DFL gubernatorial candidate launches 16 attacks against his 2010 rivals’ tax and budget plans and outgoing Pawlenty administration in hour long U of MN event

At an event hosted by the Center for the Study of Politics and Governance at the University of Minnesota’s Humphrey Institute of Public Affairs, DFL gubernatorial candidate Mark Dayton took the stage to defend his tax and budget policies Monday afternoon.

Calling taxes, “The lubricant for the machine of our democracy” and “the fuel for our social engine,” Dayton laid out his arguments for why his progressive income tax plan was both necessary to help cure the state’s budget deficit and also the fair thing to do.

Dayton called his fair tax plan “healthy for a society” and a “moral responsibility for those making tax policies.”

But at the three quarter mark into the one hour event, an audience member posed the question as to whether Dayton was engaging in class warfare.

To that, Dayton responded:

“Well, I didn’t start the war. Back under a DFL Governor Rudy Perpich and a Republican Governor Arne Carlson, there was fairly good tax equity. And look where it is today. And I haven’t had anything to do with any of those policies.”

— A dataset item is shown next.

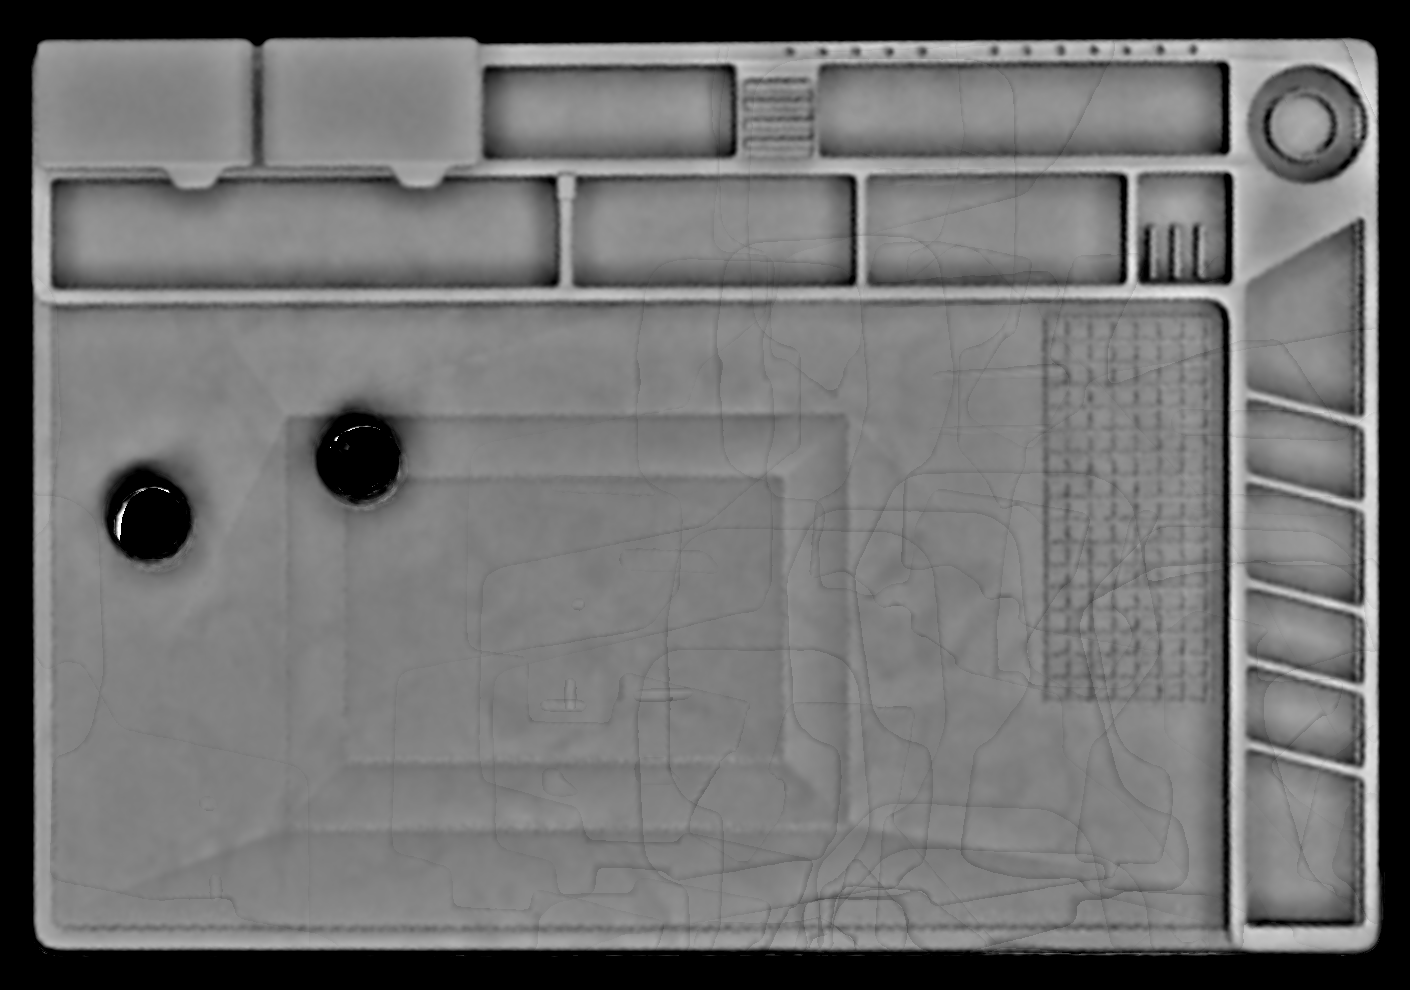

Dayton may claim to not have started the war, but in defending his plan for the “wealthiest Minnesotans to pay no higher of a percent of their incomes in state and local taxes than they did in 1994,” the former U.S. Senator was fully armed and took several shots at both of his 2010 gubernatorial rivals, Republican Tom Emmer and Independence Party nominee Tom Horner, as well as the outgoing Tim Pawlenty administration.

In total, Dayton delivered sixteen attacks at these three political figures: four attacks directed solely at Emmer, two at Horner, five at Pawlenty, and five delivered jointly at Emmer and Horner.

Emmer was at times accused by Dayton of adopting policy positions for political expediency:

“He’s previously called for the elimination of local government aid, a position he has recanted for the purposes of this campaign.”

Dayton also criticized Emmer’s tax and budget plans both for their alleged substantive problems, but also for not being substantive enough:

“Last week, however, Representative Emmer announced a budget proposal for K-12 education that would be a 4 percent cut from what current state laws’ funding formula requires for the next biennium, and a 13 percent cut if you include his failure to repay the shift.”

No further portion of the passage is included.